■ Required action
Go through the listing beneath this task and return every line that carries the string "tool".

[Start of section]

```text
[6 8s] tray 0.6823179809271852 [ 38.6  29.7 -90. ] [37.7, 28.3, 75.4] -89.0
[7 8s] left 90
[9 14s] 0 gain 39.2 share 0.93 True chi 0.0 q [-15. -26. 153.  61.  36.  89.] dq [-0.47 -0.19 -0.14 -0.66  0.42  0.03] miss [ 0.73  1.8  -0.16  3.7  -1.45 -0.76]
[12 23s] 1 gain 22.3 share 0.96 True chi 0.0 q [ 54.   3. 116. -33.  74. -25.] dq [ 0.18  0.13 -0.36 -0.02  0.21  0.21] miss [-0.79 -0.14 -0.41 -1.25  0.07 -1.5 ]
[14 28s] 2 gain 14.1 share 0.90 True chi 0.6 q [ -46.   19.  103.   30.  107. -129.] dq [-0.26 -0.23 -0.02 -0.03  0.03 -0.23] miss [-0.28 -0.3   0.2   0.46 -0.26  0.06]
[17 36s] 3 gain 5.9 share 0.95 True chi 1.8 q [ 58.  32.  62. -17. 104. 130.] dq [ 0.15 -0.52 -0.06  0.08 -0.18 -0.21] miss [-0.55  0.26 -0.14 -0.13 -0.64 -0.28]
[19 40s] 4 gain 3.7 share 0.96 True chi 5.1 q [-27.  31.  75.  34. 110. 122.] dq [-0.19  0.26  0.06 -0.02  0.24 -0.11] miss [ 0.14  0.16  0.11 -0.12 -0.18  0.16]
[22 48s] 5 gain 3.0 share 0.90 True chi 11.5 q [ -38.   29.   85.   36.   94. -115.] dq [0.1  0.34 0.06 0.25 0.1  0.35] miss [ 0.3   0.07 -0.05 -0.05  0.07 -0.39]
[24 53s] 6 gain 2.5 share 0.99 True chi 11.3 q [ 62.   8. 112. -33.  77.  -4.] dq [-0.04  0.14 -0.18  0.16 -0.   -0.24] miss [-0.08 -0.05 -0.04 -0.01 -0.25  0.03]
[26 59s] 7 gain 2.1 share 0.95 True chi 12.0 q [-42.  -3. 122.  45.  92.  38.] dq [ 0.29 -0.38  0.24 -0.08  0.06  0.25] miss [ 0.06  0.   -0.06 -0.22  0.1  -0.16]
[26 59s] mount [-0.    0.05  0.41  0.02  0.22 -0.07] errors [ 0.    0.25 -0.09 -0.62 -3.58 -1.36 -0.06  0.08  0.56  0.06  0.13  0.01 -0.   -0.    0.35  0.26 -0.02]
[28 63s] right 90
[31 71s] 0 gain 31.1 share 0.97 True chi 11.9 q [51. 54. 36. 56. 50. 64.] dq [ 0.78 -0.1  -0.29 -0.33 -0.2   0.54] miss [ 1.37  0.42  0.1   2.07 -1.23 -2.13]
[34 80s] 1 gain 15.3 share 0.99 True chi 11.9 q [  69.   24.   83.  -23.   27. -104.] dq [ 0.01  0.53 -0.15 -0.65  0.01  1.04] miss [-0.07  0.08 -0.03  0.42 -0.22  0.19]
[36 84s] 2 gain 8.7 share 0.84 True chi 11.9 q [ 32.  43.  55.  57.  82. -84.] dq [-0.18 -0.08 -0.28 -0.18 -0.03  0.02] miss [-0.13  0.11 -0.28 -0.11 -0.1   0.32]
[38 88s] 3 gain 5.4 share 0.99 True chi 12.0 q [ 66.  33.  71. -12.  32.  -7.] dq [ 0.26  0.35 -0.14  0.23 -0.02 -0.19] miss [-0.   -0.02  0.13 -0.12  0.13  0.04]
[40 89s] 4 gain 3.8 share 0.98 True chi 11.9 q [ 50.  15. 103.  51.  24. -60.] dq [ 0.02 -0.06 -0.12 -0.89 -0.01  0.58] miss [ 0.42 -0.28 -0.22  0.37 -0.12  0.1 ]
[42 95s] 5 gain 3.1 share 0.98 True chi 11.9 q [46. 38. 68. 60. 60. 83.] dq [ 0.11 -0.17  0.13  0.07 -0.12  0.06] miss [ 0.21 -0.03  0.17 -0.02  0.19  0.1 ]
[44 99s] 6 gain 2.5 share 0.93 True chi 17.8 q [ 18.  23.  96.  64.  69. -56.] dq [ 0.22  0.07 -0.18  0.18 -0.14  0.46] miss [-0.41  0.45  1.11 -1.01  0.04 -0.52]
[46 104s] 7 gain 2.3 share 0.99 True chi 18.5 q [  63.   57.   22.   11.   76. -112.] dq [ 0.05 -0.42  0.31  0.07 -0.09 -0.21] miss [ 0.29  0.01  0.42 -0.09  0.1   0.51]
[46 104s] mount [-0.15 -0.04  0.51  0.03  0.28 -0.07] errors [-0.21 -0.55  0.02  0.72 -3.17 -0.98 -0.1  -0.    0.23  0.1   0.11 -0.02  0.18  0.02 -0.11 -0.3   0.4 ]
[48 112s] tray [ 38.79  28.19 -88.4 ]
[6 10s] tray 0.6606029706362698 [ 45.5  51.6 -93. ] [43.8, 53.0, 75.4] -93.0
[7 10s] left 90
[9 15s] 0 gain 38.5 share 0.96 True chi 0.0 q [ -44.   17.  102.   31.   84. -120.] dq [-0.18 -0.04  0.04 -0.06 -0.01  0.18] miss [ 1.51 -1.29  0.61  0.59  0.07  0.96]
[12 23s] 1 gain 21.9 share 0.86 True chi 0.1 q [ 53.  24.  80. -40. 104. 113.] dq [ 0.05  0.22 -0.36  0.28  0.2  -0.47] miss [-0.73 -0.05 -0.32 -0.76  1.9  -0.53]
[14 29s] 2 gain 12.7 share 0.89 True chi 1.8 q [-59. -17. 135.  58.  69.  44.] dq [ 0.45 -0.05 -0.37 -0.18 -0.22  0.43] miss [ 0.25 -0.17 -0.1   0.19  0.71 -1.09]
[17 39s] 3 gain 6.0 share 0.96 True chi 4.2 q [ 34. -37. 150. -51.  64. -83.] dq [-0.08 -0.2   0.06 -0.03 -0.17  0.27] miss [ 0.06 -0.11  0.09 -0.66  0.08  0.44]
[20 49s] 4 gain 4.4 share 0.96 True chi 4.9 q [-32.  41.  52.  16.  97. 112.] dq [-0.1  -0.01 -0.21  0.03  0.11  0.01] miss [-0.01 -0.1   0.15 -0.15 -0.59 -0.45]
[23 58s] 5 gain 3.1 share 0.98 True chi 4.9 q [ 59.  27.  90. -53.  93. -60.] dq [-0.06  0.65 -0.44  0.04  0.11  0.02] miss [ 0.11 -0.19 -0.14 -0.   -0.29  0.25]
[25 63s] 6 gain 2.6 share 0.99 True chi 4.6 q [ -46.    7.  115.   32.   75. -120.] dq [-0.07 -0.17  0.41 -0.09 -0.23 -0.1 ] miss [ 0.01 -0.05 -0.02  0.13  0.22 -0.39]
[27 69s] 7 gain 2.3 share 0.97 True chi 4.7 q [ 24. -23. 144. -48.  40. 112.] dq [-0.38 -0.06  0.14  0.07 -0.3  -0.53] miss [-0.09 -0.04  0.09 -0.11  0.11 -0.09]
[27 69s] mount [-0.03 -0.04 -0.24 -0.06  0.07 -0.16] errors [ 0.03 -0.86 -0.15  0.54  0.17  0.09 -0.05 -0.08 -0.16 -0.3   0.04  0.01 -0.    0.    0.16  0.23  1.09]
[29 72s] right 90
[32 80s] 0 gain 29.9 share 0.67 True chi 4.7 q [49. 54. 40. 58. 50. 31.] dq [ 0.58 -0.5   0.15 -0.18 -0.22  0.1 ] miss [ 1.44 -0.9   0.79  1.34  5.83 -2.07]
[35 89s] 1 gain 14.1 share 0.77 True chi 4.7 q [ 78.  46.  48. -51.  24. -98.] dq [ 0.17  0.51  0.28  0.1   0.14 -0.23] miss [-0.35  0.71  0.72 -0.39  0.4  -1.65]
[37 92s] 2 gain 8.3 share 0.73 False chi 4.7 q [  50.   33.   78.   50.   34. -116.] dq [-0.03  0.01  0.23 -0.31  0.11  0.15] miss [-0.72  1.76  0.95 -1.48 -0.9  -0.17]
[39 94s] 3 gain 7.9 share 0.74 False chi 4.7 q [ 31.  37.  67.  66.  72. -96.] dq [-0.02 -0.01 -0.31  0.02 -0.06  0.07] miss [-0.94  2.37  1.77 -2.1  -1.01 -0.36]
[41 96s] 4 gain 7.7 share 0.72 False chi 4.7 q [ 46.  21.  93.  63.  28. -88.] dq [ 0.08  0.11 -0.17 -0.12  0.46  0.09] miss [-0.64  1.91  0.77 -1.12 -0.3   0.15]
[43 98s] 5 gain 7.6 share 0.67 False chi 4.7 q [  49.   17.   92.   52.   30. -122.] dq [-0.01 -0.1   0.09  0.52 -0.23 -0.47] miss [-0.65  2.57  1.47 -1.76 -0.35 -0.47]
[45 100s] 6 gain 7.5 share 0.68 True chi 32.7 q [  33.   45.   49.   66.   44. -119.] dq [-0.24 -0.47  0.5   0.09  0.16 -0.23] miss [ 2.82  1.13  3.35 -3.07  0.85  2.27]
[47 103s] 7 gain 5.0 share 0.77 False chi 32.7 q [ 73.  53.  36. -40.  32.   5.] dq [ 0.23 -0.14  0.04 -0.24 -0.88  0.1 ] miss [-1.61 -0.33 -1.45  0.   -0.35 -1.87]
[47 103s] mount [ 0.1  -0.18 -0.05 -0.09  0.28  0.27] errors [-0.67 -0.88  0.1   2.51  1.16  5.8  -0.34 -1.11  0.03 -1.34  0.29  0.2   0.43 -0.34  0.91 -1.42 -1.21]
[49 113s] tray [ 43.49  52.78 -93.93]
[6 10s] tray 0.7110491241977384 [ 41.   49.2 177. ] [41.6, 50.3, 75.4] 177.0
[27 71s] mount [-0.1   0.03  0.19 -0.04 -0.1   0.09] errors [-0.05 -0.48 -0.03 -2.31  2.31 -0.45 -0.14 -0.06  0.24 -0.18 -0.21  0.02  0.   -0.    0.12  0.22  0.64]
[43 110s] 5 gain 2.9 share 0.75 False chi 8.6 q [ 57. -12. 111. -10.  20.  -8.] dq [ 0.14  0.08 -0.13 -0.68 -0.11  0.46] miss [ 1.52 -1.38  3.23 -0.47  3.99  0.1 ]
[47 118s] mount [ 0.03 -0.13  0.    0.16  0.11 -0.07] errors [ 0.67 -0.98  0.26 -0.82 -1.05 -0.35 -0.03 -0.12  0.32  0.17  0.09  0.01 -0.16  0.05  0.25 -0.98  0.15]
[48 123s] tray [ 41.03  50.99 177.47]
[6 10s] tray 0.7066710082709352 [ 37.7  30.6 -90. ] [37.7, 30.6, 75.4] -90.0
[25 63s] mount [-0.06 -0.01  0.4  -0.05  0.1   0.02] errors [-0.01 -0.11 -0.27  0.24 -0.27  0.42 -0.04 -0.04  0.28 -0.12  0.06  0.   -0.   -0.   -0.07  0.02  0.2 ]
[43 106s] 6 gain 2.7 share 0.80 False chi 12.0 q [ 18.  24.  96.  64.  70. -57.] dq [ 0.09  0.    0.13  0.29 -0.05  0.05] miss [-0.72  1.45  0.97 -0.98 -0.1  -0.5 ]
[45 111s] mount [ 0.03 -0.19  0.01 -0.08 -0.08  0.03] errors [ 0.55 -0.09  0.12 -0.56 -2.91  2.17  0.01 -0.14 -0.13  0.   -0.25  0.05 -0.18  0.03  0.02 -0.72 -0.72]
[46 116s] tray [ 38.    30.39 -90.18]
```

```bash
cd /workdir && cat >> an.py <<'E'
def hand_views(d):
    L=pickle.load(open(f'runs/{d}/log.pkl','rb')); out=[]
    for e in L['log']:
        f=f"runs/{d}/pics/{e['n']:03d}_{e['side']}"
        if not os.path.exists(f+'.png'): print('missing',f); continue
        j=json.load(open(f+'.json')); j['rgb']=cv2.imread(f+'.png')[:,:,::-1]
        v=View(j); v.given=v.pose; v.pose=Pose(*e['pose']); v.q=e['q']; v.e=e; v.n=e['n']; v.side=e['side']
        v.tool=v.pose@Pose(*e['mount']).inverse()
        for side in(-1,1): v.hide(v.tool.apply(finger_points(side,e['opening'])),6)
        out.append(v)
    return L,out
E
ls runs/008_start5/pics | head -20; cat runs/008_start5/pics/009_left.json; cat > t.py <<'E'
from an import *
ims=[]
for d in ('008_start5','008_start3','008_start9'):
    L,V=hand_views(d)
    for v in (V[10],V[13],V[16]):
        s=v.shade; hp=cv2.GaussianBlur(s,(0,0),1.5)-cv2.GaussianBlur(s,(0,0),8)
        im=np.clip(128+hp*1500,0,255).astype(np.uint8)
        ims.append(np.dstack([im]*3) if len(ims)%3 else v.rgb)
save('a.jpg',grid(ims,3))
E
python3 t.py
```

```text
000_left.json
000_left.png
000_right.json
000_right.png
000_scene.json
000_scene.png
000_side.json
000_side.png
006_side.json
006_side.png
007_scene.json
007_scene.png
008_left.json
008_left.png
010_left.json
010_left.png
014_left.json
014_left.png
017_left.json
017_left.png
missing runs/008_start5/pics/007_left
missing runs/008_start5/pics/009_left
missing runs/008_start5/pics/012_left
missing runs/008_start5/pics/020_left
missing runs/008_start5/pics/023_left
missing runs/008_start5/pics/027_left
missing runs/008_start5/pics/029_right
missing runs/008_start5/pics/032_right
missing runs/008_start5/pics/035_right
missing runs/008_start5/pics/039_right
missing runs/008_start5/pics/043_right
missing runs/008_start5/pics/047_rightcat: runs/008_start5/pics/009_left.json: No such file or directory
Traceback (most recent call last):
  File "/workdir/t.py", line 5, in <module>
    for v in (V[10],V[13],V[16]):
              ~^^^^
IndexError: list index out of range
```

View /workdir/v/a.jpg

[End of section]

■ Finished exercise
        v.tool=v.pose@Pose(*e['mount']).inverse()
        for side in(-1,1): v.hide(v.tool.apply(finger_points(side,e['opening'])),6)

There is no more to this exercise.